A man serving a life sentence for his part in a 1998 gangland killing at a Burnaby car lot will be able to apply for parole five years early thanks to a successful “faint hope” hearing last month.
On Oct. 7, 1998, 26-year-old Vikash Chand was shot seven times in broad daylight as he was changing a licence place on a Mercedes Benz SUV at Sameer Mapara’s up-scale Rags to Riches used car dealership on the corner of Boundary Road and Second Avenue, according to court documents.
Mapara wasn’t there, but in 2001 a jury convicted him of first-degree murder in Chand’s death.
He was charged with three others – Simon Kwok Chow, George Wasfi and Shane Kelly Shoemaker, the actual shooter – all of whom were also convicted of first-degree murder in the slaying.
The driver of the getaway vehicle, Haddi Binahmad, however, signed an immunity agreement and testified Wasfi told him Mapara wanted them to kill Chand, an associate of drug dealer Bindy Johal, who was himself gunned down in a Vancouver nightclub shooting later that year.
Mapara was believed to have business ties to major drug-dealers.
"This particular location has been known – not necessarily the business itself, but associates of that business," a Burnaby RCMP spokesperson said of Rags to Riches after the shooting.
Crown prosecutors said Chand's murder was a contract killing worth $40,000.
Mapara got an automatic life-sentence with no chance of parole for 25 years for his part in the killing, and he’s been in jail since Feb. 6, 2001.
Last month, however, he appeared before a B.C. Supreme Court jury under the so-called “faint-hope clause” to request his parole ineligibility period be shortened.
On May 14, the jury agreed to cut it by five years, meaning Mapara will be eligible for parole in less than three years – in 2022 instead of 2027.

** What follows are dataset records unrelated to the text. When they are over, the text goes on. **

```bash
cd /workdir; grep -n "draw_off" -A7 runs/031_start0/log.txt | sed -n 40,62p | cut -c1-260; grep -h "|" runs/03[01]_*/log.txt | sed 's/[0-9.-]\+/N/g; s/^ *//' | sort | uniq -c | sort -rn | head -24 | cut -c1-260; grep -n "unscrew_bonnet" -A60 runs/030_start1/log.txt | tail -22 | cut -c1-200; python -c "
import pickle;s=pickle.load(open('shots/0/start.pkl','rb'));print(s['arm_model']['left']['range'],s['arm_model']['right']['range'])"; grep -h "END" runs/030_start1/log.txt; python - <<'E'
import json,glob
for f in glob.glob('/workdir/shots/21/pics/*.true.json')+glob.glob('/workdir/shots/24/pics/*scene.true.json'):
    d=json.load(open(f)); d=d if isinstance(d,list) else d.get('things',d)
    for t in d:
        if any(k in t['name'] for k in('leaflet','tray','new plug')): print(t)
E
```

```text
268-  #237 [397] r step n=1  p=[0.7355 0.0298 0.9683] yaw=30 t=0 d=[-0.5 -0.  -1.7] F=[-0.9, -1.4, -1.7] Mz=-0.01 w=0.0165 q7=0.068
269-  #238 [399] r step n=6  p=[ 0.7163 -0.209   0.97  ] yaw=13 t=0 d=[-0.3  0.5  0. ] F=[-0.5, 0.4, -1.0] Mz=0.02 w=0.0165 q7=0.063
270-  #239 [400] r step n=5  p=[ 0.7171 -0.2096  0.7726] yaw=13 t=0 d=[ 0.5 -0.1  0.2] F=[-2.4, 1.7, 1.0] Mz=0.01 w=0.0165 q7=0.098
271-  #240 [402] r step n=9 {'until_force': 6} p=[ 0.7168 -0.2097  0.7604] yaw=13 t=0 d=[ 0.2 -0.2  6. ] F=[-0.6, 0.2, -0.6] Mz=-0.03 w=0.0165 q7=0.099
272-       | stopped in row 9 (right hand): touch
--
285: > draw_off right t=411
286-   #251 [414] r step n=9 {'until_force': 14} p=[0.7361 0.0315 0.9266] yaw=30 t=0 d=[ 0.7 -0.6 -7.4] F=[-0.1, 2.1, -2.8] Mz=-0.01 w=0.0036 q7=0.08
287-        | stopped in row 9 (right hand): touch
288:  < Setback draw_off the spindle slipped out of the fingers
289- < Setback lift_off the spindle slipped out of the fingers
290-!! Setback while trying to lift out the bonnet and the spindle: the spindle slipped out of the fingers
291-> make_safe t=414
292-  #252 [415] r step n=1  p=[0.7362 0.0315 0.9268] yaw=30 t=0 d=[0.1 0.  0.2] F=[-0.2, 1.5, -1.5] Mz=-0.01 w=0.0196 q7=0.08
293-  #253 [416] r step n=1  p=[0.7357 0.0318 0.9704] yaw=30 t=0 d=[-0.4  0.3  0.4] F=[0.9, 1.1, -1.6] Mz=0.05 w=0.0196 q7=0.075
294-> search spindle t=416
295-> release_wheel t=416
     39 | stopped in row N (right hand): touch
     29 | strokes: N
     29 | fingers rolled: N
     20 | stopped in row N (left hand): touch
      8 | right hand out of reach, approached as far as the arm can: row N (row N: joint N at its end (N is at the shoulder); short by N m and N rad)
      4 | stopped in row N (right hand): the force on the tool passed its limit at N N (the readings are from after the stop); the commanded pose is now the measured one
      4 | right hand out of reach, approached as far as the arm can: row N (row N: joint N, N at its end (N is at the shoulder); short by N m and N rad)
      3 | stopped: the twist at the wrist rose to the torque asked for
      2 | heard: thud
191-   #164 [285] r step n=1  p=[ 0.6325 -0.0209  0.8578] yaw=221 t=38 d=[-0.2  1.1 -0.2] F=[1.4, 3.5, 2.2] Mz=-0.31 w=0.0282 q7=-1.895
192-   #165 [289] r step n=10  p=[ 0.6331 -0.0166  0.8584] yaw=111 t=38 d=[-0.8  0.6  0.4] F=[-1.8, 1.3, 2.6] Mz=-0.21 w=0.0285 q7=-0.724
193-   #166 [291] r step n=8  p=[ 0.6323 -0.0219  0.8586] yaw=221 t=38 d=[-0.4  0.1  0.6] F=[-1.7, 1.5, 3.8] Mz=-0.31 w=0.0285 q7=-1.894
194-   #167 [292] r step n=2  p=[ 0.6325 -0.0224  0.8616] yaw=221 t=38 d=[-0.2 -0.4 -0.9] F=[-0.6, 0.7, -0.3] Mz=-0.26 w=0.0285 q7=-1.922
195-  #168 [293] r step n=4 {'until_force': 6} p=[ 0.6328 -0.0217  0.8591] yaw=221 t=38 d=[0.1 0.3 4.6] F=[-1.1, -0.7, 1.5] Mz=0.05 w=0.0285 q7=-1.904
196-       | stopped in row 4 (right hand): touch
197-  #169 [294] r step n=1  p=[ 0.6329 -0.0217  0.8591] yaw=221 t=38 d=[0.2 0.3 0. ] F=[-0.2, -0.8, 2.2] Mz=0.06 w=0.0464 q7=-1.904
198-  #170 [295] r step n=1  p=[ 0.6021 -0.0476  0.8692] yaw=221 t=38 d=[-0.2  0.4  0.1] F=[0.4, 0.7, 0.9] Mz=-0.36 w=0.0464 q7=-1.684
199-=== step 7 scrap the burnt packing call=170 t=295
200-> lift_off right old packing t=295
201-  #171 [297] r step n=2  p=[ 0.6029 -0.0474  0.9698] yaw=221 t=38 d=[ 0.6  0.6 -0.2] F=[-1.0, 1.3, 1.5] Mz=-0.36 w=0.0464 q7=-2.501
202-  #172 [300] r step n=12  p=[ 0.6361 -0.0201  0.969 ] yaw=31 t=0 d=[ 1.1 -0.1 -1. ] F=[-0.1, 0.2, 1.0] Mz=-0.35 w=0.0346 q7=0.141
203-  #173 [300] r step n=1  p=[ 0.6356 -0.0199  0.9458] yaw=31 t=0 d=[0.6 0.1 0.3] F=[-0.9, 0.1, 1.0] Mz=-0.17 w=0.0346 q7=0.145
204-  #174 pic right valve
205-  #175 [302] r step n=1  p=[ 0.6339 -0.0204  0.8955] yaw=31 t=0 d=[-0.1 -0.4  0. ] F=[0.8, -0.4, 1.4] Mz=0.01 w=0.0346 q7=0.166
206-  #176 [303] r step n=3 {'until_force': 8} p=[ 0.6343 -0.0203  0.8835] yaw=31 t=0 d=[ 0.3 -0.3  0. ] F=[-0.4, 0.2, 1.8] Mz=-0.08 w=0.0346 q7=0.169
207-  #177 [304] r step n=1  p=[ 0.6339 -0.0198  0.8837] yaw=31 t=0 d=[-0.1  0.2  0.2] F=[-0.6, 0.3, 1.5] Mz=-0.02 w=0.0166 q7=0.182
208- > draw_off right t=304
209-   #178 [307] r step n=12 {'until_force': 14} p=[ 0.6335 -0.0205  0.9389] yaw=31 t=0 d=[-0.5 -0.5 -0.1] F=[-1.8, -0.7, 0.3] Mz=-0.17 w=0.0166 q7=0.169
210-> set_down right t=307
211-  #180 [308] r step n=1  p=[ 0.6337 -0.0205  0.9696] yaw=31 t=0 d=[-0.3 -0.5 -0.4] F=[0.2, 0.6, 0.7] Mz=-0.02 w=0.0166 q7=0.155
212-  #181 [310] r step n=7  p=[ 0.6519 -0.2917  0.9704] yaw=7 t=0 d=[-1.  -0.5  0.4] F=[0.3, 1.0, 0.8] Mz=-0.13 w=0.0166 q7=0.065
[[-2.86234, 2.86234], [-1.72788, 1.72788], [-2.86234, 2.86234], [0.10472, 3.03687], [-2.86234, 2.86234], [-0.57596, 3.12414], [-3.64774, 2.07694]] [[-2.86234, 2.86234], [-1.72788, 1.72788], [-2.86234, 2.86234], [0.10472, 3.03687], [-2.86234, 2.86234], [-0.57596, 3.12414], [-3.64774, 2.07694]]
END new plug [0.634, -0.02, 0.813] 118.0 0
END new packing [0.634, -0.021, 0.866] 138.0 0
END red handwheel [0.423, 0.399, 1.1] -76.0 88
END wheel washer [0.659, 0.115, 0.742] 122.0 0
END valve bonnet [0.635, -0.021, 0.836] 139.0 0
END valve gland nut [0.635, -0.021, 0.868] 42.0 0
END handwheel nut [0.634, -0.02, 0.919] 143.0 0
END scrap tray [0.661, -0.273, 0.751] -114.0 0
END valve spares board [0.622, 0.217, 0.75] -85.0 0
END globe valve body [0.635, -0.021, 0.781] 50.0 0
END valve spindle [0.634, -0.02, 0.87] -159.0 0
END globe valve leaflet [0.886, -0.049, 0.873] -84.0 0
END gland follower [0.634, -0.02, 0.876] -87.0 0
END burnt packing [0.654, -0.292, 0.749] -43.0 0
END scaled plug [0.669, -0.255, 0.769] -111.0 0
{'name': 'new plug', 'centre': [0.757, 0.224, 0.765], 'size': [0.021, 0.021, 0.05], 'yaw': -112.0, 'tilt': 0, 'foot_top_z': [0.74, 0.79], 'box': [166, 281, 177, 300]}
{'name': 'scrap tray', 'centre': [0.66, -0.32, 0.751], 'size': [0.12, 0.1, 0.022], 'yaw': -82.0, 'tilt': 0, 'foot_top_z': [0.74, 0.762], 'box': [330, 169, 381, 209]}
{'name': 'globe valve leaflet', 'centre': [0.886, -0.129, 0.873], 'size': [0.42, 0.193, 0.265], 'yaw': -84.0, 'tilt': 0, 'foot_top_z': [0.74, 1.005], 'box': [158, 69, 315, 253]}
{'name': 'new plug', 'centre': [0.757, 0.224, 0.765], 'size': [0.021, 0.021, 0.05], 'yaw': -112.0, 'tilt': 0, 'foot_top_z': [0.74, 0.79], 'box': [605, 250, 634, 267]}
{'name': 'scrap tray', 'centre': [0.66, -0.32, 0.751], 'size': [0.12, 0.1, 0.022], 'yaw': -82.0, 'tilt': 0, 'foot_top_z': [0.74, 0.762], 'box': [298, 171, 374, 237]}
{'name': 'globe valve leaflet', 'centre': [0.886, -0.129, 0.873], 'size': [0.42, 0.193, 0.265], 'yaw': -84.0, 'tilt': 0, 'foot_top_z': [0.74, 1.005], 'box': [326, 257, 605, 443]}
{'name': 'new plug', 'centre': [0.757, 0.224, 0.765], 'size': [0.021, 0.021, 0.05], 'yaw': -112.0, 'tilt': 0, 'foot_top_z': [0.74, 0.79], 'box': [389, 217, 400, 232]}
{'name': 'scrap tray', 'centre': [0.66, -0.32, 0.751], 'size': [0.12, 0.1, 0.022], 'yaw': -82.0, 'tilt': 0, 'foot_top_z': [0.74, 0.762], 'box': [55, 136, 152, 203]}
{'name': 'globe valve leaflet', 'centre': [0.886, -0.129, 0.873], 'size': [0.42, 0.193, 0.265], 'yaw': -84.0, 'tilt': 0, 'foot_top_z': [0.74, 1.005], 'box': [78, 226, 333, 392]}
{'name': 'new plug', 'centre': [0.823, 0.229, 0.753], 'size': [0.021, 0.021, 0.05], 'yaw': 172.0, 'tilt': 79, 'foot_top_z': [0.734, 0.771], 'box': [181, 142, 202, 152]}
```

(The faint-hope clause – Section 745.6 of the Criminal Code – allows prisoners who have been sentenced to life without a chance of parole for more than 15 years to apply to have that ineligibility period shortened once they’ve served 15 years. The law was repealed in 2010, however, and no longer applies to offenders who committed their crimes after December 2, 2011.)